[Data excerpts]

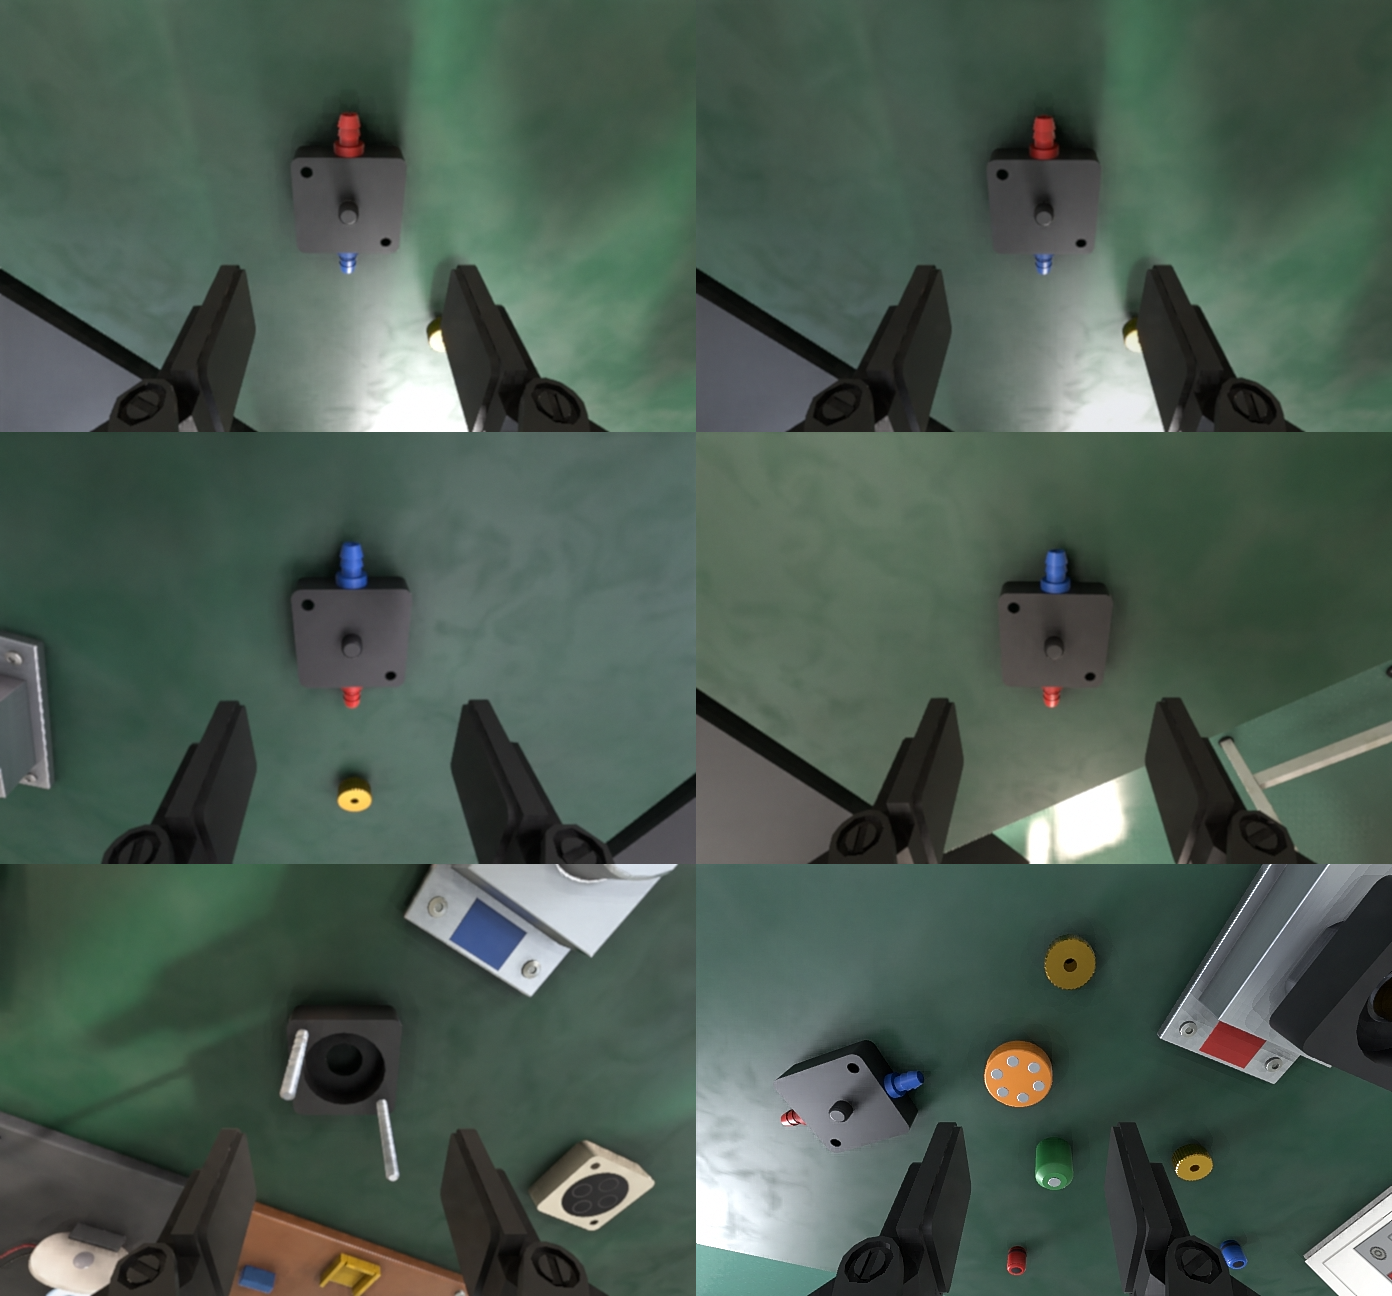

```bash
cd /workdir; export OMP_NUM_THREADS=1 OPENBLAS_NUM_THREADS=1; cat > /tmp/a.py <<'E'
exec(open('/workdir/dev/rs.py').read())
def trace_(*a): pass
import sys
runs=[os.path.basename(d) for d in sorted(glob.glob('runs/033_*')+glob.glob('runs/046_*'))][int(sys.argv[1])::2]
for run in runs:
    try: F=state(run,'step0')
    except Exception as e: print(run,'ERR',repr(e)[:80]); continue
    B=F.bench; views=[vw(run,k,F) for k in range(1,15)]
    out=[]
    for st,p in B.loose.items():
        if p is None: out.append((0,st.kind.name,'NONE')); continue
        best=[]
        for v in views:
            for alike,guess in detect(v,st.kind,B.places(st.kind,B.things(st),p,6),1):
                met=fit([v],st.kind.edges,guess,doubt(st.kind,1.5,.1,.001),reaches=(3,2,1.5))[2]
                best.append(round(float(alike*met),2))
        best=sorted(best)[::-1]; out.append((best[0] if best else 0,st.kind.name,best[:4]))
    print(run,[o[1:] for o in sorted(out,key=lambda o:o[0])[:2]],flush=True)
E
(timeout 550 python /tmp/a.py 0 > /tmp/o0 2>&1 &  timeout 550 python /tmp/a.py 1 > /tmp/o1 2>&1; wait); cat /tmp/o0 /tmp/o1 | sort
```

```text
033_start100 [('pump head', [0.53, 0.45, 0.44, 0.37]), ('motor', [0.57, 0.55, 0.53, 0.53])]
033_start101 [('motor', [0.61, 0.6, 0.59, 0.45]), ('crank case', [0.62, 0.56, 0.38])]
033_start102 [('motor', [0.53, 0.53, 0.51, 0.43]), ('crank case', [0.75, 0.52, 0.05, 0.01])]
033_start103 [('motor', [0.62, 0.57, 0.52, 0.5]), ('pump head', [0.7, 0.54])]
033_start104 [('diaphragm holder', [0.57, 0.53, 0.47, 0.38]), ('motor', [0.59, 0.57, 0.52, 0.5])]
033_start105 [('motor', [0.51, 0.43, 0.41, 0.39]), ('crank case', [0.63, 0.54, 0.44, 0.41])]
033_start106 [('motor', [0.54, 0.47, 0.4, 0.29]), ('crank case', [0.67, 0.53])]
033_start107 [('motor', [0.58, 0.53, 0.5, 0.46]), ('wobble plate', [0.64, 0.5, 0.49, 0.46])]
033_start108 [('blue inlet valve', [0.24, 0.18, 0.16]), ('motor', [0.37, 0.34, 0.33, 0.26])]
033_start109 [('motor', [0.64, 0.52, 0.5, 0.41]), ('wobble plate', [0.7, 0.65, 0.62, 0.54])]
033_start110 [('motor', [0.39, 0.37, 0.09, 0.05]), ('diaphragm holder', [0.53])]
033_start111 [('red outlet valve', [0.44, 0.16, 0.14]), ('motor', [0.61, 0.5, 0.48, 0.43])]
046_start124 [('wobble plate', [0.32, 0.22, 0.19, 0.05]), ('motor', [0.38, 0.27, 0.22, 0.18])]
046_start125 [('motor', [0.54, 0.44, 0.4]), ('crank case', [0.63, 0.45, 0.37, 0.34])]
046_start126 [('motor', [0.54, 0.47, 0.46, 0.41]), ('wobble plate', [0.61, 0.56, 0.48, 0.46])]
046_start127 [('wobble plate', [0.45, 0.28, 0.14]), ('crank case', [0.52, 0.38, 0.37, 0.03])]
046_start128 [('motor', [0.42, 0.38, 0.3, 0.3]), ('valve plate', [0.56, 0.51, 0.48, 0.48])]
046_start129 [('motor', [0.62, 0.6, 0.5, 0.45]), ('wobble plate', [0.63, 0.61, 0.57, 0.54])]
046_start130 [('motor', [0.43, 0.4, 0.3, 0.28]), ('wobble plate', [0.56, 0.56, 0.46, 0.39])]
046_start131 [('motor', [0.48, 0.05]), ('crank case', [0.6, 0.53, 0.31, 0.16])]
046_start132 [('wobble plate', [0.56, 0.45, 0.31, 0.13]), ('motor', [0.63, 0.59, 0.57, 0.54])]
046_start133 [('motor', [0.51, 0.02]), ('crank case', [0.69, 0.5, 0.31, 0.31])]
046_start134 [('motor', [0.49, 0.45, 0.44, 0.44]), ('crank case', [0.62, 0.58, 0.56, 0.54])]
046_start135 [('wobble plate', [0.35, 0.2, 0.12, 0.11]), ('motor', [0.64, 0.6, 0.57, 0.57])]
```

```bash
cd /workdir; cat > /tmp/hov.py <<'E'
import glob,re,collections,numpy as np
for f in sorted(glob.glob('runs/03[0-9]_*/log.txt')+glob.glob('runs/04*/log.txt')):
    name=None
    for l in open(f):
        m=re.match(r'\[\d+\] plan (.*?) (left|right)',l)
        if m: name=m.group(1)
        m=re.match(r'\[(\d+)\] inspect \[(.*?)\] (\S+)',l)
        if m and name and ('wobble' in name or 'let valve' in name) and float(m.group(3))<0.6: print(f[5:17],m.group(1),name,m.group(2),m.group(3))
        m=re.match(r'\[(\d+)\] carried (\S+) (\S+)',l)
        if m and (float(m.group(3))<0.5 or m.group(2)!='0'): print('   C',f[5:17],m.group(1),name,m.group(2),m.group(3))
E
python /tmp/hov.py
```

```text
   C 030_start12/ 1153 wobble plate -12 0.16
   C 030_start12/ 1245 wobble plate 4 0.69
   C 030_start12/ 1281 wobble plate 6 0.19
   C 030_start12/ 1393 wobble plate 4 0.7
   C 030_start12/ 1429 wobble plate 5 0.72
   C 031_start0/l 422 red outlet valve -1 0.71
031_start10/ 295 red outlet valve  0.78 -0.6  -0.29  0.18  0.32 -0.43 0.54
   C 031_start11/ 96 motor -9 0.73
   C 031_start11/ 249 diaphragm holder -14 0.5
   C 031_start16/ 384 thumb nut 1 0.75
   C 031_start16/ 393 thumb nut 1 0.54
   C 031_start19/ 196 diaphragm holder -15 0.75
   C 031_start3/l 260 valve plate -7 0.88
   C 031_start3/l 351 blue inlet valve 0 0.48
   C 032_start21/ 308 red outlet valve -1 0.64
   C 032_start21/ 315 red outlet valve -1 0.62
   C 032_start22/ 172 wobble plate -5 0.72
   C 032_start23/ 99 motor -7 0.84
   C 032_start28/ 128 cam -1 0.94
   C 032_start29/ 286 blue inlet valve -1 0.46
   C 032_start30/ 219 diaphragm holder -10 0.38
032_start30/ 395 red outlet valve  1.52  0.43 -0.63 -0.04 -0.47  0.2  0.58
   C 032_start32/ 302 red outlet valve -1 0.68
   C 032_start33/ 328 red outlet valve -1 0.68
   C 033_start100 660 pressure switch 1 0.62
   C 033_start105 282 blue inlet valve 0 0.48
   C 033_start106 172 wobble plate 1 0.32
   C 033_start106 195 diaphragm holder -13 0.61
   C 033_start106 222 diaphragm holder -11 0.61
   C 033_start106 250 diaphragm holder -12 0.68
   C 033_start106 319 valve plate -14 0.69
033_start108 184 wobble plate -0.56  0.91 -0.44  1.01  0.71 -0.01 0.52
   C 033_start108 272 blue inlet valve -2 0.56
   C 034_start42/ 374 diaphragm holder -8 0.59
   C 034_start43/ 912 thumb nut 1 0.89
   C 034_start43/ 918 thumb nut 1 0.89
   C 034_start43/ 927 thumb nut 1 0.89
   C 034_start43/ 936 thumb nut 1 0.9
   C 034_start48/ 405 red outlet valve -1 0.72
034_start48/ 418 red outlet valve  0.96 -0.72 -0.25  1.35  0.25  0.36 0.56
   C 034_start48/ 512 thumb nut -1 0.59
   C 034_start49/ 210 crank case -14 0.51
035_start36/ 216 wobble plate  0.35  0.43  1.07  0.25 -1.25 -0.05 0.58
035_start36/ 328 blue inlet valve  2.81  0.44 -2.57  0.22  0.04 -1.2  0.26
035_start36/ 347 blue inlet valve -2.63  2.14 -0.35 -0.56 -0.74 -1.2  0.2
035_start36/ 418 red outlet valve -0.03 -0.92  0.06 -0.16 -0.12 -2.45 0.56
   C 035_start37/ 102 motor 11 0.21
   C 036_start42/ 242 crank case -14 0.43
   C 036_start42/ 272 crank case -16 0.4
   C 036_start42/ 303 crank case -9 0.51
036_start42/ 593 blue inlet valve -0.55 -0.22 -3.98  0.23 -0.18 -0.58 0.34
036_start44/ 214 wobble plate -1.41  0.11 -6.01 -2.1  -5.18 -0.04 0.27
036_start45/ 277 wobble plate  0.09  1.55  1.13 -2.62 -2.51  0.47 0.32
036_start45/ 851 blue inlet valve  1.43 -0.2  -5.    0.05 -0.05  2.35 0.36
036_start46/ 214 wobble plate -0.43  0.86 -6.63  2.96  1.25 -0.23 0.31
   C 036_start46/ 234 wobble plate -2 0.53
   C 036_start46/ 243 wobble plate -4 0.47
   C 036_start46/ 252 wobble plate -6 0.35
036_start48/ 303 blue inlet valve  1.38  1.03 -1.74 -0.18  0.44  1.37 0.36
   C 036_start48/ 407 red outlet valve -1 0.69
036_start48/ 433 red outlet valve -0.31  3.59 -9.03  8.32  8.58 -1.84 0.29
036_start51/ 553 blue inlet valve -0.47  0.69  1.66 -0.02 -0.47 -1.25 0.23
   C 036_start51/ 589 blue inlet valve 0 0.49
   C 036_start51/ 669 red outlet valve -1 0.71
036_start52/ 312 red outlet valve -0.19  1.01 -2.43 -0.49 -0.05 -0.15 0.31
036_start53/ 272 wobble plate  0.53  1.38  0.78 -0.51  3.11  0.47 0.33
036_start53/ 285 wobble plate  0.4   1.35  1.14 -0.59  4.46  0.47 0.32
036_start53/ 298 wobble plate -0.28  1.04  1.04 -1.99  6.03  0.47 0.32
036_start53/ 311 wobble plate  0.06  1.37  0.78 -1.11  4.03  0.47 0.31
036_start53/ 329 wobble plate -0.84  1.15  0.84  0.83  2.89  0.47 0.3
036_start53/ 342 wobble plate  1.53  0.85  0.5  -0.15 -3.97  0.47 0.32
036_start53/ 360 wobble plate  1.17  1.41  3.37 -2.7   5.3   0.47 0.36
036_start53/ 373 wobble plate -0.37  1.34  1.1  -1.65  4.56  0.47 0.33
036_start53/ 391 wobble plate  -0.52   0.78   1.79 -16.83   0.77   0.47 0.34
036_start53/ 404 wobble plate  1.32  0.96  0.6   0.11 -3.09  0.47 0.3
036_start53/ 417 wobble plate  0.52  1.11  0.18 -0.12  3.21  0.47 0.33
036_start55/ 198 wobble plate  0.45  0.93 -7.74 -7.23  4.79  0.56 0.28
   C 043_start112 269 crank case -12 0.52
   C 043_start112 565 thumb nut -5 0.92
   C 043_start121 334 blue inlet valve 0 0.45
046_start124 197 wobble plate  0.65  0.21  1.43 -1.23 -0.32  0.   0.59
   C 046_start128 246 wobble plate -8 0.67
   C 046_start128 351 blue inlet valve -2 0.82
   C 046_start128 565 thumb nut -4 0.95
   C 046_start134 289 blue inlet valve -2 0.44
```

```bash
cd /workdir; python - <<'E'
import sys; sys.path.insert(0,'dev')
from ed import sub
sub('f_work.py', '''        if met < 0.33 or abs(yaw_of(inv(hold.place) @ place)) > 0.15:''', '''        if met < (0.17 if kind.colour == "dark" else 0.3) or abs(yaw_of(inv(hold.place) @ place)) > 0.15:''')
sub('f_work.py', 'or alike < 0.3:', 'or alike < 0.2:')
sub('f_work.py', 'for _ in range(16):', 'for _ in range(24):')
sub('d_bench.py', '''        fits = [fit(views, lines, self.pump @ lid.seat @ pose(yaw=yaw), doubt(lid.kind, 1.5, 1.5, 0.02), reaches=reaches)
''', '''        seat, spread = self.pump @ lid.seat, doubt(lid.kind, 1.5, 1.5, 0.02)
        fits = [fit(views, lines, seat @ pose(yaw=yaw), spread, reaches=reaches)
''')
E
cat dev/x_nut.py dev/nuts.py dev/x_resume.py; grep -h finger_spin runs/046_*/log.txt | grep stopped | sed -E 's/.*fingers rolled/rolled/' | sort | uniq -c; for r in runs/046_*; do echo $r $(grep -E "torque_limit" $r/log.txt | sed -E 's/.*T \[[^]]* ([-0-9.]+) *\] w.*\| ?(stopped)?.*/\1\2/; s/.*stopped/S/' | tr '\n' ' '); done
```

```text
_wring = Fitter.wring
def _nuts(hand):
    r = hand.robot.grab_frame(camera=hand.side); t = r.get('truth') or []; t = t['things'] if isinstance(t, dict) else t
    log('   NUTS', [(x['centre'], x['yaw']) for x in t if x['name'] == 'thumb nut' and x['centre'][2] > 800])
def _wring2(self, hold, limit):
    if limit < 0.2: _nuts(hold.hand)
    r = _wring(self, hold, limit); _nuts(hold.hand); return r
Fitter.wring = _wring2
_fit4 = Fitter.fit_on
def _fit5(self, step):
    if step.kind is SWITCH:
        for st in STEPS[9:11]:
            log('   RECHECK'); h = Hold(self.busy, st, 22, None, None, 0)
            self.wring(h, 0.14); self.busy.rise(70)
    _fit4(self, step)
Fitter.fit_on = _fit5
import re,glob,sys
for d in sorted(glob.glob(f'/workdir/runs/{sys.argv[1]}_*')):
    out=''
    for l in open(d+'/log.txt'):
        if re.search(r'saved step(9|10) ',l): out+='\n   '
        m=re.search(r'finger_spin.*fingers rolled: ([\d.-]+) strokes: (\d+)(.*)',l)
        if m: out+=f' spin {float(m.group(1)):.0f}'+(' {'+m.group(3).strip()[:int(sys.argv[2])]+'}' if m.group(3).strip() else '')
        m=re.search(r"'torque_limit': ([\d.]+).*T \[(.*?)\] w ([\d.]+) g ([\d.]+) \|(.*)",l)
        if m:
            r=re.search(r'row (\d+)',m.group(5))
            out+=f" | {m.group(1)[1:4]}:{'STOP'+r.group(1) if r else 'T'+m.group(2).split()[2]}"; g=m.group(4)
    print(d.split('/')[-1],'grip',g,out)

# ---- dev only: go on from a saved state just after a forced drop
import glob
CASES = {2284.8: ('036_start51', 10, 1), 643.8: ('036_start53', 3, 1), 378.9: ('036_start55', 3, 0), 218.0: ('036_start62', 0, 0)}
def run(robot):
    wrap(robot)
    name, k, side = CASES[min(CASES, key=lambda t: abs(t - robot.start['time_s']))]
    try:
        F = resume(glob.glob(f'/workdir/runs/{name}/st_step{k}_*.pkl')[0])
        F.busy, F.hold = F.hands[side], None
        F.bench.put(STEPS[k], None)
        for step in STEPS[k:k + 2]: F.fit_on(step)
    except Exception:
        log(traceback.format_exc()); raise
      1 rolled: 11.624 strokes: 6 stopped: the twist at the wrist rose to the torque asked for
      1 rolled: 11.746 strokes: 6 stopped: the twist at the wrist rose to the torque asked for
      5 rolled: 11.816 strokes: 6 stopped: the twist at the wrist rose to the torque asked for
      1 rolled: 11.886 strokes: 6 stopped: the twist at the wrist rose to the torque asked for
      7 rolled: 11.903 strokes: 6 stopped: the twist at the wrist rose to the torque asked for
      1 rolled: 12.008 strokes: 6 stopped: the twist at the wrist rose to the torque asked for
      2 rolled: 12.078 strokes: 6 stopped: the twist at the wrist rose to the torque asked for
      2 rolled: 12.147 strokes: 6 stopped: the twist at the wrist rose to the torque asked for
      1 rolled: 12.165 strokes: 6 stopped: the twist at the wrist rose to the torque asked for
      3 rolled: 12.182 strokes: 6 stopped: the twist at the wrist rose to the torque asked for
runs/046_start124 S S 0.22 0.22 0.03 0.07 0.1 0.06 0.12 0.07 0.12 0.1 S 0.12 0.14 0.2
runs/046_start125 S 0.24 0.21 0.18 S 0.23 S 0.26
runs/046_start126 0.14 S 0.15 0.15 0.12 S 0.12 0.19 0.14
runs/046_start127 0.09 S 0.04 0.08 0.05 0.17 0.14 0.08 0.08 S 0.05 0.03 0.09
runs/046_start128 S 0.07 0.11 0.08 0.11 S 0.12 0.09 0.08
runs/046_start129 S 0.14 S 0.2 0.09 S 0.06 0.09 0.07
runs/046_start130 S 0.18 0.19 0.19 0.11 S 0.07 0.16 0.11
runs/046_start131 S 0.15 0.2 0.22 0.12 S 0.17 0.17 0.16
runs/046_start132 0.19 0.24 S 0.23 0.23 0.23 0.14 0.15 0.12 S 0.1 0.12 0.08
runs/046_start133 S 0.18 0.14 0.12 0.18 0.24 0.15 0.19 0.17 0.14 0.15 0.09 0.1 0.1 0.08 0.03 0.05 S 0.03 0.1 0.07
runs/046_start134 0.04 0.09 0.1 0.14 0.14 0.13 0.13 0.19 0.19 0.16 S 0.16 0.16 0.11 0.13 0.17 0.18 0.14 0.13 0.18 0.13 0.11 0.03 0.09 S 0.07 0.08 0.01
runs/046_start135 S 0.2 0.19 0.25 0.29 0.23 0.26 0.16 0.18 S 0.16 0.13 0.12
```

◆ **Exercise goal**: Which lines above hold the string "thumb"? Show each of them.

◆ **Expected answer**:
   C 031_start16/ 384 thumb nut 1 0.75
   C 031_start16/ 393 thumb nut 1 0.54
   C 034_start43/ 912 thumb nut 1 0.89
   C 034_start43/ 918 thumb nut 1 0.89
   C 034_start43/ 927 thumb nut 1 0.89
   C 034_start43/ 936 thumb nut 1 0.9
   C 034_start48/ 512 thumb nut -1 0.59
   C 043_start112 565 thumb nut -5 0.92
   C 046_start128 565 thumb nut -4 0.95
    log('   NUTS', [(x['centre'], x['yaw']) for x in t if x['name'] == 'thumb nut' and x['centre'][2] > 800])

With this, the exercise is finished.